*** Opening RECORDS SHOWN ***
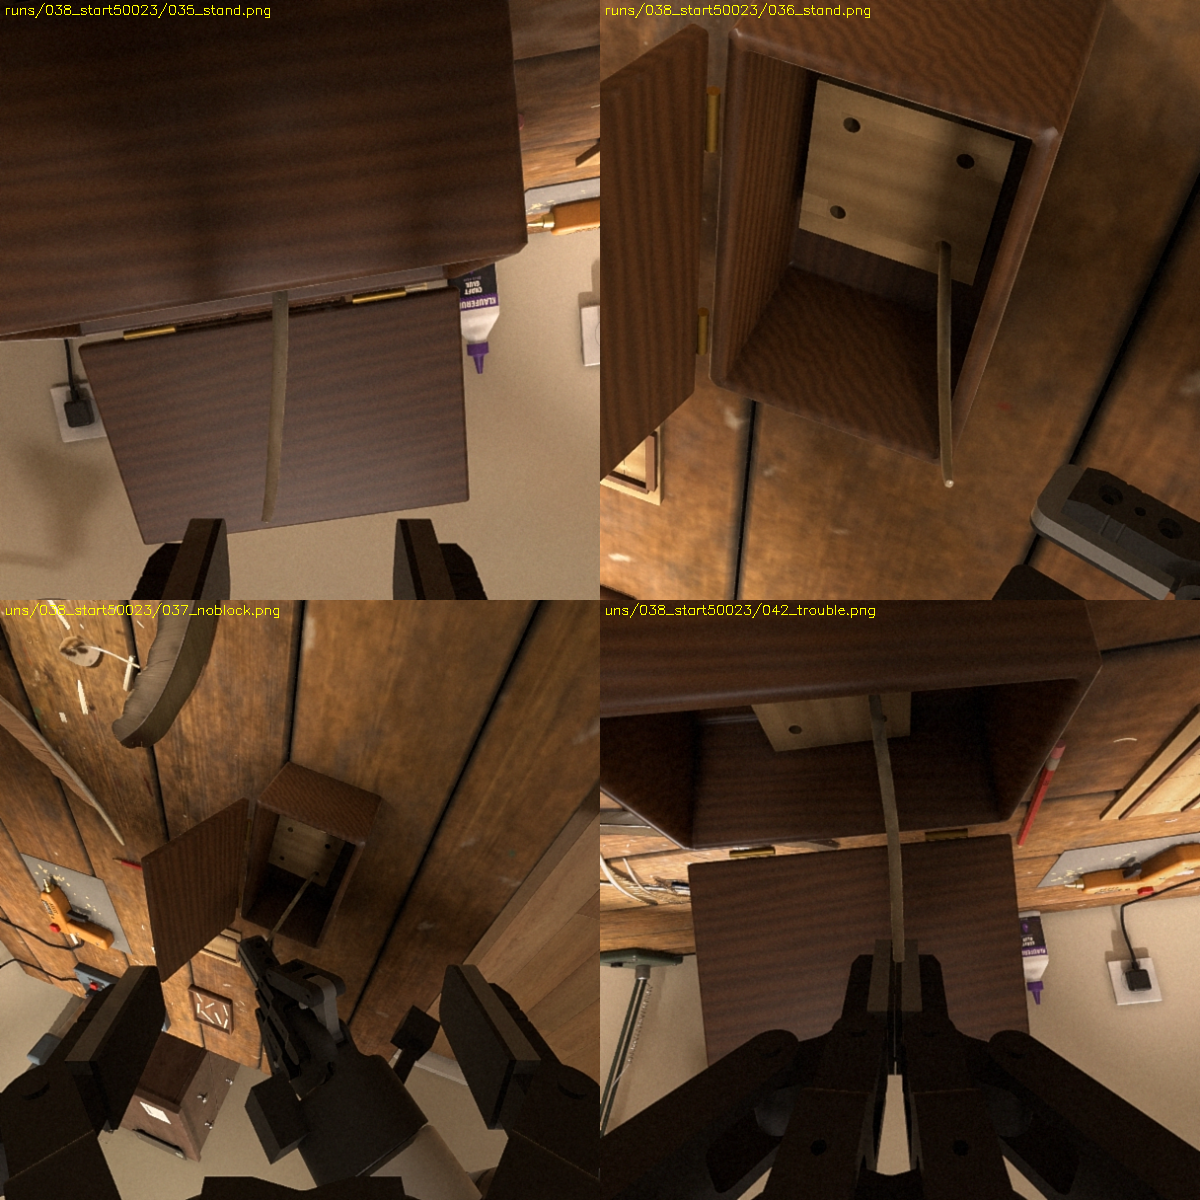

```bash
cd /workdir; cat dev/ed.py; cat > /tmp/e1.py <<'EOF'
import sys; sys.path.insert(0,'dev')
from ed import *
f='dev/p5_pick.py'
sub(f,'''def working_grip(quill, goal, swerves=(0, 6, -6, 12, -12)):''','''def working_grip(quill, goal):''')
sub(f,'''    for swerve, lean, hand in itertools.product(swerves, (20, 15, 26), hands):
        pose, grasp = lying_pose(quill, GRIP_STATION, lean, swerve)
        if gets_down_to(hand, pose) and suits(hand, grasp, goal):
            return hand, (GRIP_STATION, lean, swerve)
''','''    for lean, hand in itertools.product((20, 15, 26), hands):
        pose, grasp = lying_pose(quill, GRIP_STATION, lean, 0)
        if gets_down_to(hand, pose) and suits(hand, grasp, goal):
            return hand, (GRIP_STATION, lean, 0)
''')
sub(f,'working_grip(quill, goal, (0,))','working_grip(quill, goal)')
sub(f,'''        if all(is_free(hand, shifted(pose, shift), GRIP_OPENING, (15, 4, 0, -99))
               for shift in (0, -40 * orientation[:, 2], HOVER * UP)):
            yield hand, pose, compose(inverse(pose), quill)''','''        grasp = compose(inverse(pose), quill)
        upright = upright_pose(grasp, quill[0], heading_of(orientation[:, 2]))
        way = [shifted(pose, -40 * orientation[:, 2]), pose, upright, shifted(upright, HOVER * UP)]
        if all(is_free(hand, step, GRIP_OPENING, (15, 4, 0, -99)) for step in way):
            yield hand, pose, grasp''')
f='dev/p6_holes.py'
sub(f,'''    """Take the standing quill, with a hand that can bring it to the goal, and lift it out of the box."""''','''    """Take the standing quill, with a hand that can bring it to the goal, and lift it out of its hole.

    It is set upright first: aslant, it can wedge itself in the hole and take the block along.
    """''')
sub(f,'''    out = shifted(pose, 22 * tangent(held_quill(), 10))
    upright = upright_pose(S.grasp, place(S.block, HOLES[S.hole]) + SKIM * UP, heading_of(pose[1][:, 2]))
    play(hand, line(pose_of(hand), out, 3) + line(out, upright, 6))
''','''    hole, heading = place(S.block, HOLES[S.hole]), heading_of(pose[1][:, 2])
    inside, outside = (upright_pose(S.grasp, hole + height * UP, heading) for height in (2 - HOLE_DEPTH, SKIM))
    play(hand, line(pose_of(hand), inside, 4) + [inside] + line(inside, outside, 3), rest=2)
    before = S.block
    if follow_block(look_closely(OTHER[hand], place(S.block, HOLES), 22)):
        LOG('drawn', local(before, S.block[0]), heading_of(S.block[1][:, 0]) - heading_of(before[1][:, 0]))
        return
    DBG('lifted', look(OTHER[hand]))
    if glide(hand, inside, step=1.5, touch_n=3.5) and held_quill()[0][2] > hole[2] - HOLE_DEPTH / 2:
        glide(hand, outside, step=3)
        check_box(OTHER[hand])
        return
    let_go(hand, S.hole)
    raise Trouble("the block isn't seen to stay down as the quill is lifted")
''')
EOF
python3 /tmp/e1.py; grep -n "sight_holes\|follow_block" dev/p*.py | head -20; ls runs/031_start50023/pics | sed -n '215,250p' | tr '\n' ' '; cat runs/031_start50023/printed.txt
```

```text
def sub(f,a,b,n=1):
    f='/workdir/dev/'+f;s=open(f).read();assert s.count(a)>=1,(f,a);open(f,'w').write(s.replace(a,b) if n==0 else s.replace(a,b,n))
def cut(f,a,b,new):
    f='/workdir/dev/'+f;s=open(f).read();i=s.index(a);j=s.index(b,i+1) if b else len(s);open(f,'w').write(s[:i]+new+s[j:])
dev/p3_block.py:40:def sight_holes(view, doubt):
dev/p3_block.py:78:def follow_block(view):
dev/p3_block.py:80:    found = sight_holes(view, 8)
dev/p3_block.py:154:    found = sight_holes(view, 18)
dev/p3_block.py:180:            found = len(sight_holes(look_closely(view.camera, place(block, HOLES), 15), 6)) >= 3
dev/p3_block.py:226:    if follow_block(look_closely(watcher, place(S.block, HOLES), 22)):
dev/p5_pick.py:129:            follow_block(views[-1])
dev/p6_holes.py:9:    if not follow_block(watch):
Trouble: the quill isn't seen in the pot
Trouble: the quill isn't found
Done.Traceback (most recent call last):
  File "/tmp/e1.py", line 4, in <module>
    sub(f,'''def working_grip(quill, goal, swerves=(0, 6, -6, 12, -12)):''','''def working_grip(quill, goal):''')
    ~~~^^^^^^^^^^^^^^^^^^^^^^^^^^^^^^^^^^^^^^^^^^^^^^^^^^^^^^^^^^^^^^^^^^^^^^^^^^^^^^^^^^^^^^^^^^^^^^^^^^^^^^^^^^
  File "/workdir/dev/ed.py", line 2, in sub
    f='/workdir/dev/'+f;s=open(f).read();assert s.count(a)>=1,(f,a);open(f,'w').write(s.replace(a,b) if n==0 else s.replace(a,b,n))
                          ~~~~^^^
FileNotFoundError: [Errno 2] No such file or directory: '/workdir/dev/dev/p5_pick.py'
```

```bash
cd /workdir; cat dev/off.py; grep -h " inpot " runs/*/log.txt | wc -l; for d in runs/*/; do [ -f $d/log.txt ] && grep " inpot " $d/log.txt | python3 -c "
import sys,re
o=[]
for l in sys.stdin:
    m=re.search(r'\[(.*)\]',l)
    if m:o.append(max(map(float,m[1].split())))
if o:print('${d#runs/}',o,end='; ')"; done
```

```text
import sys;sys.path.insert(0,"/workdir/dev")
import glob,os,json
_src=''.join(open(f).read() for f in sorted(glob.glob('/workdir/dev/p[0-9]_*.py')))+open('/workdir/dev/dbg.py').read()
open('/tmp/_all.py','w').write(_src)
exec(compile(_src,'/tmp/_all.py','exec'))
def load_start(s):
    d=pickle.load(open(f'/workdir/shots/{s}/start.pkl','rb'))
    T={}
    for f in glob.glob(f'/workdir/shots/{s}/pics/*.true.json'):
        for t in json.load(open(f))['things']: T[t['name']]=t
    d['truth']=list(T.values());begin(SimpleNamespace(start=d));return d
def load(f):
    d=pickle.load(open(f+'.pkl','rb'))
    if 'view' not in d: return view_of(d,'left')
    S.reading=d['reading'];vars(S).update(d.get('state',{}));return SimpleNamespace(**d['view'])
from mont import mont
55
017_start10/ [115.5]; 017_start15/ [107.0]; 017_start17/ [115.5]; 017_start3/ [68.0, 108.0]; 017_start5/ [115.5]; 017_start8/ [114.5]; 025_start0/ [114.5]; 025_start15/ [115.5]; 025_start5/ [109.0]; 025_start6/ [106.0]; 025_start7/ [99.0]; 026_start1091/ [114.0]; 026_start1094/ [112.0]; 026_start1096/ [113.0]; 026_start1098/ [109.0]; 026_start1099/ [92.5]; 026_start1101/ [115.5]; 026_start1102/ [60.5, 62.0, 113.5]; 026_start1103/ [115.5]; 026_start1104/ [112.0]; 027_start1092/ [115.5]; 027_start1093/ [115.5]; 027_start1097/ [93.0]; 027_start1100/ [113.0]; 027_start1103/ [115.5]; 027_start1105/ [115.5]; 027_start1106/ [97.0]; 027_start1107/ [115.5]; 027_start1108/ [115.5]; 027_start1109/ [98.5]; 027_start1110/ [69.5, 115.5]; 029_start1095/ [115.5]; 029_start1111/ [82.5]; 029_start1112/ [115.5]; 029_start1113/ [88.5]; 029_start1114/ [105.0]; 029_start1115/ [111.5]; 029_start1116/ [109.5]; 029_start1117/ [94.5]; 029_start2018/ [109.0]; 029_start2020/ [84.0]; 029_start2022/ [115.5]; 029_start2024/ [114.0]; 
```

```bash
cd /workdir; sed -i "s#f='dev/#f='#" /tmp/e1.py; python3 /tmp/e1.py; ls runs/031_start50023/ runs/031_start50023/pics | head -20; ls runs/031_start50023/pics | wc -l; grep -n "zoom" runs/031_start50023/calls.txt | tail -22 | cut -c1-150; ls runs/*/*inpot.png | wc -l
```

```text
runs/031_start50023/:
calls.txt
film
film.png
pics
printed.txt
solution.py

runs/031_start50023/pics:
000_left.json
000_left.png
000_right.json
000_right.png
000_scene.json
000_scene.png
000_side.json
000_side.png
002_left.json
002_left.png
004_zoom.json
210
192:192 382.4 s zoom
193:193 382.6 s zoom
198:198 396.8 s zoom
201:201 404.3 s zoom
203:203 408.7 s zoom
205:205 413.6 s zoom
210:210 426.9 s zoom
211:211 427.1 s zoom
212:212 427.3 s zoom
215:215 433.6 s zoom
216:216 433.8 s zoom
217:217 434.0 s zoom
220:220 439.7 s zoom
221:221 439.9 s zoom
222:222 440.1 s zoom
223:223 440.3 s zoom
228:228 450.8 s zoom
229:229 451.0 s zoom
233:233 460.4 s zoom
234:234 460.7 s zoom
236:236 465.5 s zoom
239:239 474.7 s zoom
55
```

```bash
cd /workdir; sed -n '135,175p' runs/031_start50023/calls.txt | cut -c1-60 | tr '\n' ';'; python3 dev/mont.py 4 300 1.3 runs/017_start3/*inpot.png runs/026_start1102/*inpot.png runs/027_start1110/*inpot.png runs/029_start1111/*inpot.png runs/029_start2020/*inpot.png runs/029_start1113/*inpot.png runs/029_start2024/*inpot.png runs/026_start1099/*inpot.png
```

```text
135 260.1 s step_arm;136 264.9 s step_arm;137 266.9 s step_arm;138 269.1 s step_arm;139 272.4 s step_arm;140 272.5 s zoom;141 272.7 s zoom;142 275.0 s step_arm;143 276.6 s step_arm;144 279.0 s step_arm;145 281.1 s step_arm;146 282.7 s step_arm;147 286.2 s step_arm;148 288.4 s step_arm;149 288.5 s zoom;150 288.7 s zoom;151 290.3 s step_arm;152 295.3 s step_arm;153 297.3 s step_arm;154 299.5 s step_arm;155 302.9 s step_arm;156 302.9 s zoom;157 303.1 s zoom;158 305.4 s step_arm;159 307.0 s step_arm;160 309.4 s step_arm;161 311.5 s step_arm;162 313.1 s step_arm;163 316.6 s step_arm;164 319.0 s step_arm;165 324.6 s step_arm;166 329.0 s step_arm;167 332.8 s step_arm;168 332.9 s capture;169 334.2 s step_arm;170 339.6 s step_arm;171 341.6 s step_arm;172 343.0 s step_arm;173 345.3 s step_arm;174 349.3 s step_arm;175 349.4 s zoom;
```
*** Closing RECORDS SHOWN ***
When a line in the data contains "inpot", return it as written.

cd /workdir; cat dev/off.py; grep -h " inpot " runs/*/log.txt | wc -l; for d in runs/*/; do [ -f $d/log.txt ] && grep " inpot " $d/log.txt | python3 -c "
cd /workdir; sed -i "s#f='dev/#f='#" /tmp/e1.py; python3 /tmp/e1.py; ls runs/031_start50023/ runs/031_start50023/pics | head -20; ls runs/031_start50023/pics | wc -l; grep -n "zoom" runs/031_start50023/calls.txt | tail -22 | cut -c1-150; ls runs/*/*inpot.png | wc -l
cd /workdir; sed -n '135,175p' runs/031_start50023/calls.txt | cut -c1-60 | tr '\n' ';'; python3 dev/mont.py 4 300 1.3 runs/017_start3/*inpot.png runs/026_start1102/*inpot.png runs/027_start1110/*inpot.png runs/029_start1111/*inpot.png runs/029_start2020/*inpot.png runs/029_start1113/*inpot.png runs/029_start2024/*inpot.png runs/026_start1099/*inpot.png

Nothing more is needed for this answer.